I know it hurts. It hurts a lot. Of the ones you mention, I have been on citralopam and diazepam.Mirtazepam is the one the doctor gave me a few weeks ago but I haven't taken it yet. Citralopam is the one that robbed me of my memory to such an extent that I weaned myself off them. I felt like a zombie and thought I was heading for dementia. Diazepam helped my panic attacks but the doctors don't want to prescribe it nowadays because of addiction.I still take one (2mg) at bedtime sometimes. I was on 5mg three times a day for a week or so after my hubby died. It was a great help but had to be only a temporary solution. I haven't heard of the other ones you mention. I would imagine that your new one will work again seeing that it worked before.You may need a higher dose though. Persevere with that one for a couple of months anyway. Myra.xx.

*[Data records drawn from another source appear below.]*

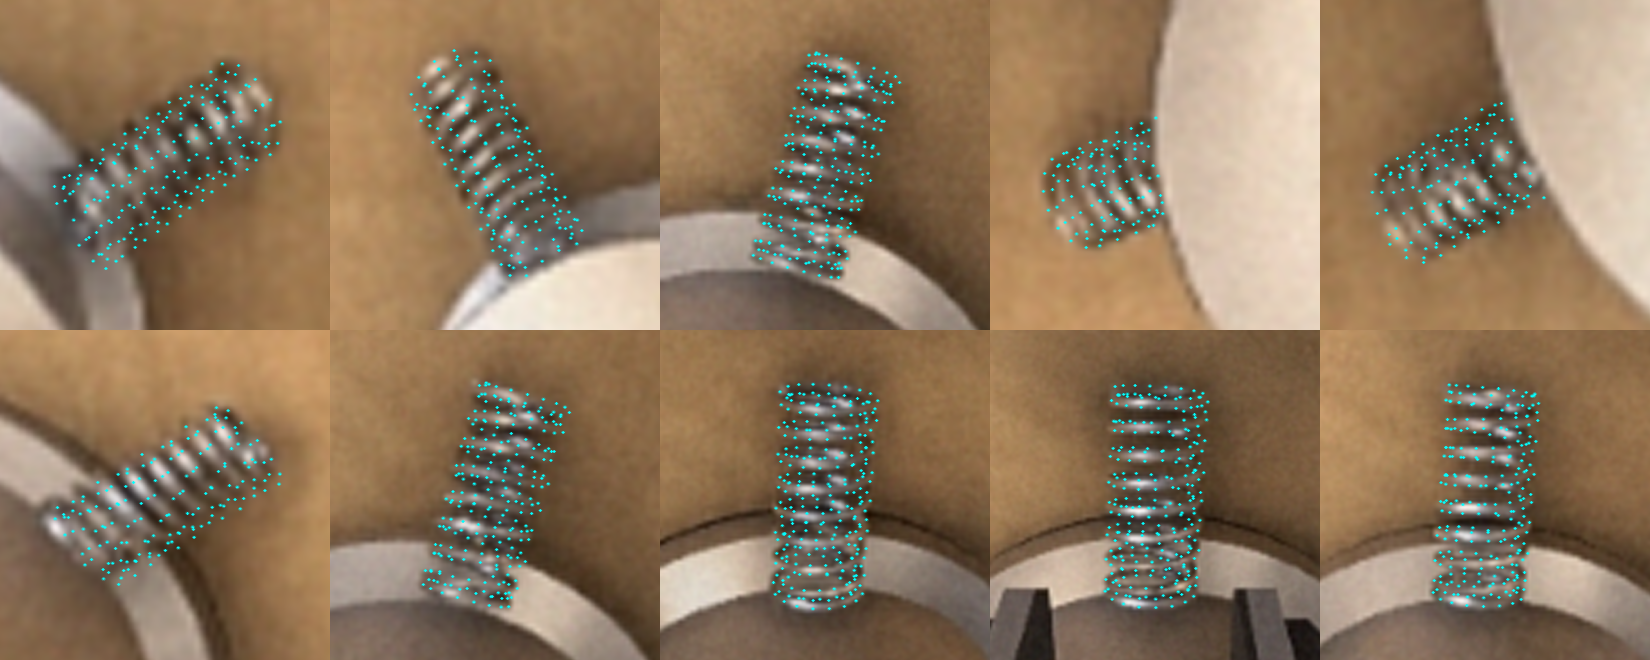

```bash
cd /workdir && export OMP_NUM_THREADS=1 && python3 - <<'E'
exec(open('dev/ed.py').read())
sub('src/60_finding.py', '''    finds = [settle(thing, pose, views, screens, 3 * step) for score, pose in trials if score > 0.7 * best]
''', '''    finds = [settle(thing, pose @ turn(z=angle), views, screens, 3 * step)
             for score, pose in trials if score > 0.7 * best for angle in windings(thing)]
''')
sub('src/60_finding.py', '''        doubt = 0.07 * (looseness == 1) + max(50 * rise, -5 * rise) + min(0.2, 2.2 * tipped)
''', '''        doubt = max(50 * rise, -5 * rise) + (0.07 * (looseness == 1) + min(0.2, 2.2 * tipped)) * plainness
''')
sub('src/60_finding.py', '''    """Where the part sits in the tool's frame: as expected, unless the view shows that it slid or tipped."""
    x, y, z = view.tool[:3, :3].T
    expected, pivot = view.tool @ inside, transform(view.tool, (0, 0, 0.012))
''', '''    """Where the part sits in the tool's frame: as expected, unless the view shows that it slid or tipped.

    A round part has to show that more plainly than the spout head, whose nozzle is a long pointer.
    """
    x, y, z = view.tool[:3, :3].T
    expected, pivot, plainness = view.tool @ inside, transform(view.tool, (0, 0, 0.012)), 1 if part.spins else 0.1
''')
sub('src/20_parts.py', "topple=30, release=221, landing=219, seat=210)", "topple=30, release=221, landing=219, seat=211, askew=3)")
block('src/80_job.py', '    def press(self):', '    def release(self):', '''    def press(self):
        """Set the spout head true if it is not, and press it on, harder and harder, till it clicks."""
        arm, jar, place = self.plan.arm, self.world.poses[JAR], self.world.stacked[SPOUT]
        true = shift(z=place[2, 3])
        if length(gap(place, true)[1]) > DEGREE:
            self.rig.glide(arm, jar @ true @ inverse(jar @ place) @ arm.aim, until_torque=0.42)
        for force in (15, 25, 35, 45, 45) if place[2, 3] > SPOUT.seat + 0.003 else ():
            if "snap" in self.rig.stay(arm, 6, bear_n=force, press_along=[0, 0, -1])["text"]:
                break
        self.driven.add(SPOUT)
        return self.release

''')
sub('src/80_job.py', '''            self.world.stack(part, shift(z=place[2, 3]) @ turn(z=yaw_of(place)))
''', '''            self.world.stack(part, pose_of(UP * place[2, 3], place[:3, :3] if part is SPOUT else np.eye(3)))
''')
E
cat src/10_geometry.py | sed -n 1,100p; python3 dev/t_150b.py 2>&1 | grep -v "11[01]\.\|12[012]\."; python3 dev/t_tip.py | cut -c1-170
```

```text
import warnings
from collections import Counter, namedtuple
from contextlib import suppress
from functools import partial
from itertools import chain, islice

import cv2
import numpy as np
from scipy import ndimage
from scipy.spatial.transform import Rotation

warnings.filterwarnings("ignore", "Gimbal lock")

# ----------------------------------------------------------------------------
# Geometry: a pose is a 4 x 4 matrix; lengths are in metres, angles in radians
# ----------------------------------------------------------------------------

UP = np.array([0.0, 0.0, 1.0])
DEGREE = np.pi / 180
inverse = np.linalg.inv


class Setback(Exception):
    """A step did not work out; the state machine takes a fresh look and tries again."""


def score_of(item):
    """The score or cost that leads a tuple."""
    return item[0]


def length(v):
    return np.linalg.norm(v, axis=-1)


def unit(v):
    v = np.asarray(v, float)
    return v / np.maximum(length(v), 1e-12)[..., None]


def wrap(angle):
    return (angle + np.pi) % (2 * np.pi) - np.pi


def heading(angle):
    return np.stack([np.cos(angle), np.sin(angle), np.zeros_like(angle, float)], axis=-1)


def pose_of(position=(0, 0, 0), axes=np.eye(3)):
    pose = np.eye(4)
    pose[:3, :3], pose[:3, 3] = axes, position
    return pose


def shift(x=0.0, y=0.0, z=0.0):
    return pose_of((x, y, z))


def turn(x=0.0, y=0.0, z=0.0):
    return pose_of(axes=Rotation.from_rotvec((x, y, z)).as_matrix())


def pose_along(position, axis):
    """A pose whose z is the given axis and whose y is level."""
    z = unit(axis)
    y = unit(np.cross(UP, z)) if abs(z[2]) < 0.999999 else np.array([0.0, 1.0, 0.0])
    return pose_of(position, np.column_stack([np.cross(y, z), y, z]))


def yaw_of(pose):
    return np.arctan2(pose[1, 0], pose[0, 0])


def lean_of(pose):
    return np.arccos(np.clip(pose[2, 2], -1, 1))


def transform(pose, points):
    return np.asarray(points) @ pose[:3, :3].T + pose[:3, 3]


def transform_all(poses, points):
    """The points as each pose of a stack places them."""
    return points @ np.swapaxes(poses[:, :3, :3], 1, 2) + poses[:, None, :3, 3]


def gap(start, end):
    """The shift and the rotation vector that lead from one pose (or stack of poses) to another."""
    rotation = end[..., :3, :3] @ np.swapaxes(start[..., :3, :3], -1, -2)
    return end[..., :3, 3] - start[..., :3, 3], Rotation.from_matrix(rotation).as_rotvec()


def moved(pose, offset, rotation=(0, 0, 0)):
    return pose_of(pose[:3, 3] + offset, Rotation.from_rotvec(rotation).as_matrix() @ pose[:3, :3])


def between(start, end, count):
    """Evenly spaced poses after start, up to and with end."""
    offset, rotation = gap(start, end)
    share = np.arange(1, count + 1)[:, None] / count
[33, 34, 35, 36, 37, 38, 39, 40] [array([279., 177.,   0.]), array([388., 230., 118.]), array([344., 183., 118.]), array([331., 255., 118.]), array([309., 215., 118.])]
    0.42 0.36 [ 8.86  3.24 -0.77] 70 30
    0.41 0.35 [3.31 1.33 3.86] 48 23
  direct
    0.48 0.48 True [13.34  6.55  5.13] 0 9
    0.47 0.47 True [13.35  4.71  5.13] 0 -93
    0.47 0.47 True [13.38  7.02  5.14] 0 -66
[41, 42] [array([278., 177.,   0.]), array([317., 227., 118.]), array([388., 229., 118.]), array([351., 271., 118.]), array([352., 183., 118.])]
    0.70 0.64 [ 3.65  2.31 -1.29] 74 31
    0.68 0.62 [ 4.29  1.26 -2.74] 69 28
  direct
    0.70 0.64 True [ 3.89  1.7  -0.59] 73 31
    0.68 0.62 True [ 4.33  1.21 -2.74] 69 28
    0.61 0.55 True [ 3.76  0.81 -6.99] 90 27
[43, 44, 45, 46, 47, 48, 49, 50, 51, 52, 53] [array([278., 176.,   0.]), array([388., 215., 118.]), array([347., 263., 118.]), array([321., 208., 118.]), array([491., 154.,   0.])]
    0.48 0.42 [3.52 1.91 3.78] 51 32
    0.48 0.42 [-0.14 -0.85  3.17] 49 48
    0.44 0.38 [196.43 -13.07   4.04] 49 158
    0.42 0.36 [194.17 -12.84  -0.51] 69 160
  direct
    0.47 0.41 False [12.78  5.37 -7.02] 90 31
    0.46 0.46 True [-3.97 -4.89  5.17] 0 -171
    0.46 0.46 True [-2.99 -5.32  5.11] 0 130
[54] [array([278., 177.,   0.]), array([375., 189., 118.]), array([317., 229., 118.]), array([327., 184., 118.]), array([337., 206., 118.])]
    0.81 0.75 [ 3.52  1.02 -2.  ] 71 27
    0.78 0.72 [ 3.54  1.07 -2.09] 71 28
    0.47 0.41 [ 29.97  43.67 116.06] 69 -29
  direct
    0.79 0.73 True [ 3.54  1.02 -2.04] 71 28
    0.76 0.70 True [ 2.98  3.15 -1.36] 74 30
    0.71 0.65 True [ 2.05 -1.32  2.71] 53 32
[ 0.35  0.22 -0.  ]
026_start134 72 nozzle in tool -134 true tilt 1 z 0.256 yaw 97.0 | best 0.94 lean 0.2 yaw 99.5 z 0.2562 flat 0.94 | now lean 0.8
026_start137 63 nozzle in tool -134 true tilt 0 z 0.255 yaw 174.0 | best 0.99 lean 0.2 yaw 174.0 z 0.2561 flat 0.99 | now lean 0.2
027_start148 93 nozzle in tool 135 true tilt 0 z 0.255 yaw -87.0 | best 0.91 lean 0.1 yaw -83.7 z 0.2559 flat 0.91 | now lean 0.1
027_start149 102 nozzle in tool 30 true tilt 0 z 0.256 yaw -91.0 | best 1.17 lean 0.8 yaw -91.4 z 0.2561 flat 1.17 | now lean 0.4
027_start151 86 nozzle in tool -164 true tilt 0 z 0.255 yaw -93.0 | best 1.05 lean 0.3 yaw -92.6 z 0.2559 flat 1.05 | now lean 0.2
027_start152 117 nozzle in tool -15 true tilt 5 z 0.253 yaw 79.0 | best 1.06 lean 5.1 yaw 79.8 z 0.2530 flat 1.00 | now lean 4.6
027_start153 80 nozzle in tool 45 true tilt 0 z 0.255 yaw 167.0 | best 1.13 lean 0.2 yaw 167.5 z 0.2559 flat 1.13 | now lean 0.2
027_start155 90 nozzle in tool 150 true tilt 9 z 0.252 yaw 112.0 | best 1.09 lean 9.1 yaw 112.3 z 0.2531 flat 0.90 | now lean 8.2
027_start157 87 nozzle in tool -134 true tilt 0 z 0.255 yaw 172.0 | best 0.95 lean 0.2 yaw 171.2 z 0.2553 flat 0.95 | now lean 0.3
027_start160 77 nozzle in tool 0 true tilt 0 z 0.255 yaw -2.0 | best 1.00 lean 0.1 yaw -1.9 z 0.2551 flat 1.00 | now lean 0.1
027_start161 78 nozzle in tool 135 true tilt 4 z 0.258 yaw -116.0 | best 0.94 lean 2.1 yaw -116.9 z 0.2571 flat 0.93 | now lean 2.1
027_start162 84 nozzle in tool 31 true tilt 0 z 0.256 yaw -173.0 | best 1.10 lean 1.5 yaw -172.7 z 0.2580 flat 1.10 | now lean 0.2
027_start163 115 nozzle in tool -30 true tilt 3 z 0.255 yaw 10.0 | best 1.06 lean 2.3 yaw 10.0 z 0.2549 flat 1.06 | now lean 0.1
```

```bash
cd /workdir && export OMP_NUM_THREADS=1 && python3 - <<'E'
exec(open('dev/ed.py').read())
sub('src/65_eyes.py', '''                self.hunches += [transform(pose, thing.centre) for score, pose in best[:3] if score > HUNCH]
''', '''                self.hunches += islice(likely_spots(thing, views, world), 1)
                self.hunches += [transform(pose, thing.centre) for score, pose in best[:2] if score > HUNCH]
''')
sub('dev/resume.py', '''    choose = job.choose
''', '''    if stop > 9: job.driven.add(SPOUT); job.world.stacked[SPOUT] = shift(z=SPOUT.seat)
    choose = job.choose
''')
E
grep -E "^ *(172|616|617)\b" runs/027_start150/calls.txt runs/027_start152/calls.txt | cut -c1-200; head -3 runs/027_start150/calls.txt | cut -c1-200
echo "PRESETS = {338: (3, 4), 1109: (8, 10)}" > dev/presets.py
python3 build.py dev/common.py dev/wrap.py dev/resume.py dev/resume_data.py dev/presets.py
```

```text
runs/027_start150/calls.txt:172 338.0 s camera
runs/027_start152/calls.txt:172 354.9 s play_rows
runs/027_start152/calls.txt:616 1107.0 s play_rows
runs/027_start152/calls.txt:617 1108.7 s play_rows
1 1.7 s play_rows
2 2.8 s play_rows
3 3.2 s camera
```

jackie220166 profile image
jackie220166 in reply todarkshadow

Hi Myra sorry you lost your husband must be so hard for you. Ive been on diazepam for 5 months now 3x 2mg a day and 40mg of propanolol. I want to come off diazepam due to the addictive nature but docs want me to stay on it as its such a low dose. Fluxoetine is the generic name for prozac normally I feel relief but ive developed really bad anxiety this time around. If you take mirtazapine it can be sedating on low doses do you see a CPN at all xx

darkshadow profile image
darkshadow

What's a CPN, Jackie? I didn't know doctors would prescribe diazepam for so long at a time.I feel that I would be able to eat better if I took diazepam. It was my saviour in that way in the months after my bereavement but I had 5mg three times a day for a few days. After that I only felt safe when I had them in the house although I didn't always have to take them.I still have a few 2mg tablets just in case I need them. I just know that I have never stopped grieving for my husband even after10 years. The world still looks grey to me. I think this is my main problem--this and a basic nervous disposition. I think deeply about everything and am very emotoional. I'm wondering why you have anxiety this time and not last time. Maybe your doctor can explain that to you.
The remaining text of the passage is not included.